Radyo Sputnik’te yayınlanan İsmet Özçelik’le Ankara Farkı programına Akademisyen Mehmet Perinçek konuk oldu. Programda Rusya-ABD görüşmelerinde Avrupa’nın itirazlarını ve Avrupa ekonomisini değerlendiren Perinçek, şu mesajları verdi:
‘ABD-Rusya görüşmelerinde ekonomik ilişkiler de masada’
“Diplomatik temaslar devam ediyor. Ekonomi alanında da ciddi görüşmelerin olduğunu söyleyebiliriz. Rusya’nın yatırım komisyonunun başkanı Amerikalılarla sıkı görüşmeler içerisinde. Amerikan Ticaret Odası’na bağlı 200’e yakın şirketle bir toplantı da yaptı. Dmitriyev’in Suudi Arabistan’daki Ukrayna meselesine dair toplantılara da en başından beri katılıyor olması, Suudi Arabistan’daki görüşmeler bir yandan Ukrayna çatışmasına son vermeye yönelik ama diğer taraftan iki ülke arasındaki ekonomik bağların da tekrardan kurulmasını da kapsıyor. Bu açıdan yatırım komisyonu başkanının o toplantılarda bulunması ve o toplantılar sonrasında teşriki mesai yapıyor olması bu açıdan dikkat çekici. Amerikan şirketlerinin yeniden Rus pazarına dönmek istediğini görüyoruz.”
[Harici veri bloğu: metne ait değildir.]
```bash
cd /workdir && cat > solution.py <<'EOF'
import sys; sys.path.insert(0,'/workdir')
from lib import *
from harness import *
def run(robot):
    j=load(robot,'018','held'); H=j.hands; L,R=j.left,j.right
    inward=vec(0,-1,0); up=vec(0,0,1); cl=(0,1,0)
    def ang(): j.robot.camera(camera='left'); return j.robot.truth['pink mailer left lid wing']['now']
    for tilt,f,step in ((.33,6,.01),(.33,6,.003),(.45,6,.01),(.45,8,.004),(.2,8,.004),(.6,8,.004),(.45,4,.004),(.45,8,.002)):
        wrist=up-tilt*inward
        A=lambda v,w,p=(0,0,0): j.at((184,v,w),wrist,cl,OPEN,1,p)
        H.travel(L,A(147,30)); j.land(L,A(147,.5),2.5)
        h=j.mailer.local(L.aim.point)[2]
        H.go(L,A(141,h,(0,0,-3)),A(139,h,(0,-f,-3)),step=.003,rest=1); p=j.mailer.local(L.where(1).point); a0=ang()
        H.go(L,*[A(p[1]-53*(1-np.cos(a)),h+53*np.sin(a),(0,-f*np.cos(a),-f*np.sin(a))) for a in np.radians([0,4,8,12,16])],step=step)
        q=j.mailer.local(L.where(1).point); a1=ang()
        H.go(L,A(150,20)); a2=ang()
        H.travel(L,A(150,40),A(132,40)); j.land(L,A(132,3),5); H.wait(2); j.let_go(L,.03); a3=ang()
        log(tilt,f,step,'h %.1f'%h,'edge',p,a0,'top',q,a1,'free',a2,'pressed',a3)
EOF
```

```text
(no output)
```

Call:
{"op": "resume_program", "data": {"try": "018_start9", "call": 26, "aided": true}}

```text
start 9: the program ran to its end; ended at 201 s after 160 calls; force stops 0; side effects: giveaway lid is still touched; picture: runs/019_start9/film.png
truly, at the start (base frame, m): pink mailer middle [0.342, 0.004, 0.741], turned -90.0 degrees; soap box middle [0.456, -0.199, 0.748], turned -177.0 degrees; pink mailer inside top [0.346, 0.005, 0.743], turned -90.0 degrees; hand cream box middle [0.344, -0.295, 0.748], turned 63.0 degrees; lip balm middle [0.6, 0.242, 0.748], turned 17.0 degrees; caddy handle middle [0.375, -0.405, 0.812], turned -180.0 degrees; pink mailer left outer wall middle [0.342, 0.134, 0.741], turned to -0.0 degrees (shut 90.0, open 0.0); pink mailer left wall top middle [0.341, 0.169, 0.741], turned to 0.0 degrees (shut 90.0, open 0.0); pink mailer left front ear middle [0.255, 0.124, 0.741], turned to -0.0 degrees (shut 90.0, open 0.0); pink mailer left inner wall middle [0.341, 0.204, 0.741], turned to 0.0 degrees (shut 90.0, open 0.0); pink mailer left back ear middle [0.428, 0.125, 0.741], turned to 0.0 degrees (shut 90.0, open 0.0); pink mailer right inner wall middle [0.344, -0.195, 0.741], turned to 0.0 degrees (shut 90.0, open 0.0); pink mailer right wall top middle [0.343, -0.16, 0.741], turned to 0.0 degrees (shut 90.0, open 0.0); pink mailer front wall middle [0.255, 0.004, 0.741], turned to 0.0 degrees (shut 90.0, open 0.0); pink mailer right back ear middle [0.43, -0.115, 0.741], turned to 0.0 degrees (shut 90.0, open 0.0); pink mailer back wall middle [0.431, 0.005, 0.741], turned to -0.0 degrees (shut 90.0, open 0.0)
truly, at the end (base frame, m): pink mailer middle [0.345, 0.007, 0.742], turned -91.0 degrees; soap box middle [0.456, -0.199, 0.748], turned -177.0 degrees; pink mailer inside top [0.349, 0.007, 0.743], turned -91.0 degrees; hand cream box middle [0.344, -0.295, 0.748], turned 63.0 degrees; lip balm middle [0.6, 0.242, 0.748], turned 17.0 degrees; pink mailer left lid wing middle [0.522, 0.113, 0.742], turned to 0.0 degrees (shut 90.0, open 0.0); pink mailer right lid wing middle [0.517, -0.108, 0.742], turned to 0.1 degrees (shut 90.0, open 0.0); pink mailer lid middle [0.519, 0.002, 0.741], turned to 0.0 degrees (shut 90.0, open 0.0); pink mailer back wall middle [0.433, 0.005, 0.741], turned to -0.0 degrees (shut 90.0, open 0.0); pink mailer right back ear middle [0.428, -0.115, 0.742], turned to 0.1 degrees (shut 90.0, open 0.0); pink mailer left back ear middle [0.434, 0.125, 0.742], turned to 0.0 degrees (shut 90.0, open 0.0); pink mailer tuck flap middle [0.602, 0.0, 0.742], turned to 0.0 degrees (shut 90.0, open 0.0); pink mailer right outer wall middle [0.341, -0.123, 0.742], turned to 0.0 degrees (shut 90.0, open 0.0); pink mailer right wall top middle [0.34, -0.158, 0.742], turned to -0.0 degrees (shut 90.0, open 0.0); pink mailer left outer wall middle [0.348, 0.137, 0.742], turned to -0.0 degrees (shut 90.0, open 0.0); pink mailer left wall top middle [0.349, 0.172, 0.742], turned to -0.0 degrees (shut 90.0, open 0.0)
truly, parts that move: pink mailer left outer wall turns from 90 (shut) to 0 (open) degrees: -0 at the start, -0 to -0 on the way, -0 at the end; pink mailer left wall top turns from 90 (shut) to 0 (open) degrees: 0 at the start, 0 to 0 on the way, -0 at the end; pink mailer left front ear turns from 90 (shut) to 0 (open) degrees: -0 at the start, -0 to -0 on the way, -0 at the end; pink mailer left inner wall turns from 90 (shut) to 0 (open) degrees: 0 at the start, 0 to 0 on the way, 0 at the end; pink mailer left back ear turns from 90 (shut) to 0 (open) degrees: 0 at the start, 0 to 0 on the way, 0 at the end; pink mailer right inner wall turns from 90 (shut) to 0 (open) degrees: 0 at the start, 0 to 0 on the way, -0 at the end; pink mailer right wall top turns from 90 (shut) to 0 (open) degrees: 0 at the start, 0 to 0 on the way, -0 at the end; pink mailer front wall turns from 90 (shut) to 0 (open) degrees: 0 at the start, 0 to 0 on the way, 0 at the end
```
‘Kuzey Akım-2’yi ABD çalıştırmak istiyor’
“Hatta Kuzey Akım-2 Projesi’ni Amerika üstlenmek istiyor. Avrupa öyle bir duruma düşüyor ki Biden’ın peşinden sürüklenerek Kuzey Akım-2 Projesi’nden oldular. Bu güvenli, ucuz gazdan olmak demek. Bu da tabii Avrupa sanayisinin zor duruma düşmesi, hayat pahalılığı demek. Bunu kaybettiler. Buna yönelik bir sabotaj da gerçekleşti. Belki bu sabotajların içerisinde Avrupalı istihbarat servisleri de yer aldı. Döndü dolaştı bu işin üzerine ilk atlayan Amerikalılar oldu. Avrupalılara da “Kuzey Akım-2’yi biz alacağız, işleteceğiz. Size de gaz satacağız” diyorlar. Kendi yatırım yaptıkları, vanasının kendi ellerinde olduğu Kuzey Akım-2’yi alıp, üzerine de kâr koyup Almanlara, Avrupalılara satmak istiyor. Yine Avrupa burada bu çatışmanın en büyük kaybedenlerinden biri olduğunu da bize göstermiş oluyor.”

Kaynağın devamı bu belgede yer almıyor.